In Brazil, regulators have authorized both Paxlovid and molnupiravir. The country and Pfizer are negotiating a purchase agreement so Paxlovid can be offered for free through Brazil's public health system.
But a quarter of Brazilians have private insurance and may already have access to the drug, said Felipe Carvalho, coordinator of the Doctors Without Borders Access Campaign in Latin America.
"We have a world divided between treatment for the rich and treatment for the poor, still today," Carvalho said, adding, "We are still struggling 20 years, 30 years after the HIV-AIDS crisis to convince companies to do the right thing."
In 2003, after he sent top government health experts, including Dr.
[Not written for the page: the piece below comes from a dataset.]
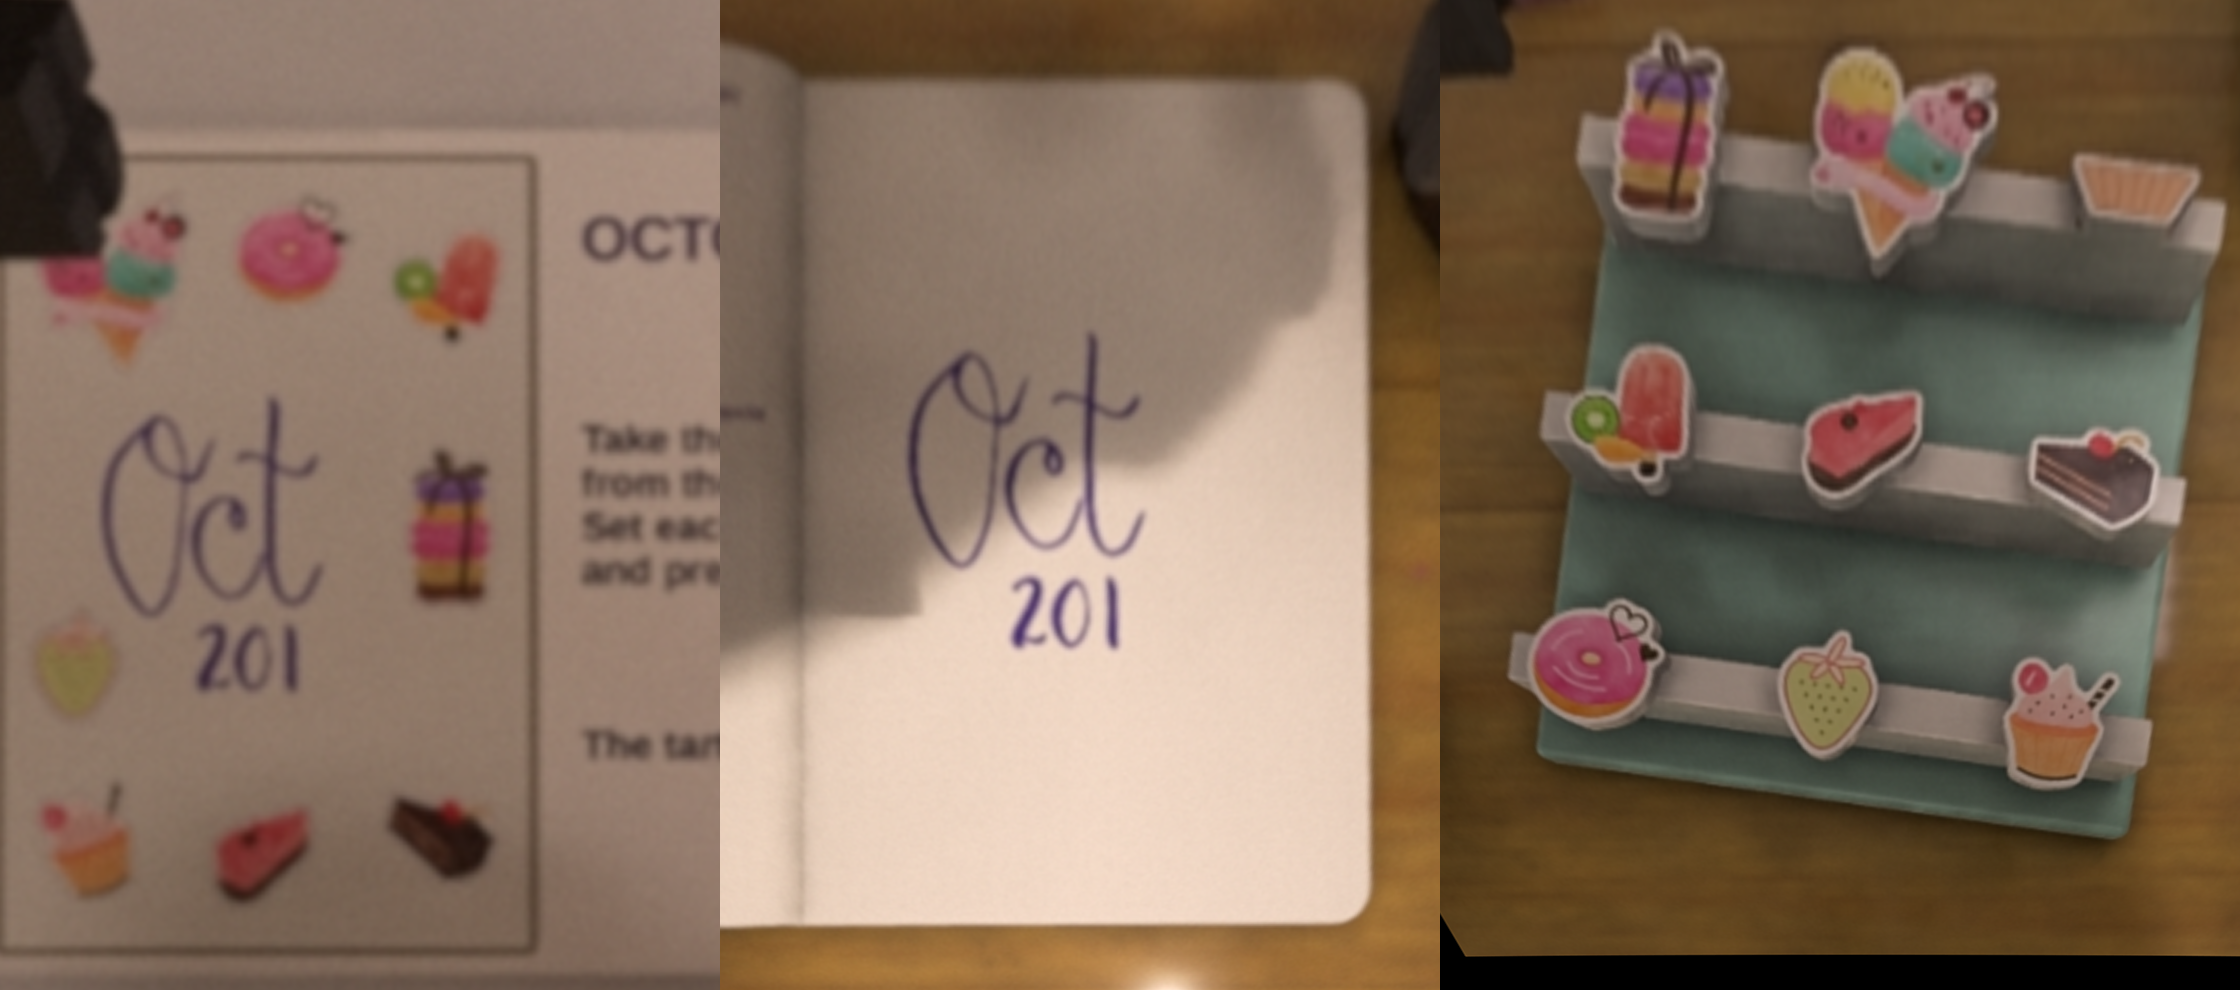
Anthony Fauci, to Africa, Bush created PEPFAR, the President's Emergency Plan for Aids Relief, which supports clinics, medical personnel and community health workers.
Dr. Deborah L. Birx, who ran PEPFAR for seven years and also served as President Donald Trump's coronavirus response coordinator, said that Covid vaccination campaigns relied on the programme's infrastructure and networks and that a "test to treat" effort could, too. Delivering drugs in Africa can be easier than in the rural United States, she said.
"Unlike the United States," Birx said, "we have shown that we can deliver drugs to the far end of the road, no matter where people live."
Leaders of the ACT Accelerator consortium are eager to get started. They have plans to expand rapid testing in 20 "priority countries," mostly in Africa, and to run pilot "test to treat" programmes in 10 nations. But both initiatives are in limbo because of a lack of money and a separate reason that officials find even more troubling: a sense of pandemic fatigue in nations whose leaders have other pressing priorities.
"We have never been more ready to roll out global testing and treatment for any disease than we are for Covid right now," said Rodriguez, who runs the consortium's testing arm. But the halting pace saddens him: "It's painful. It's really painful."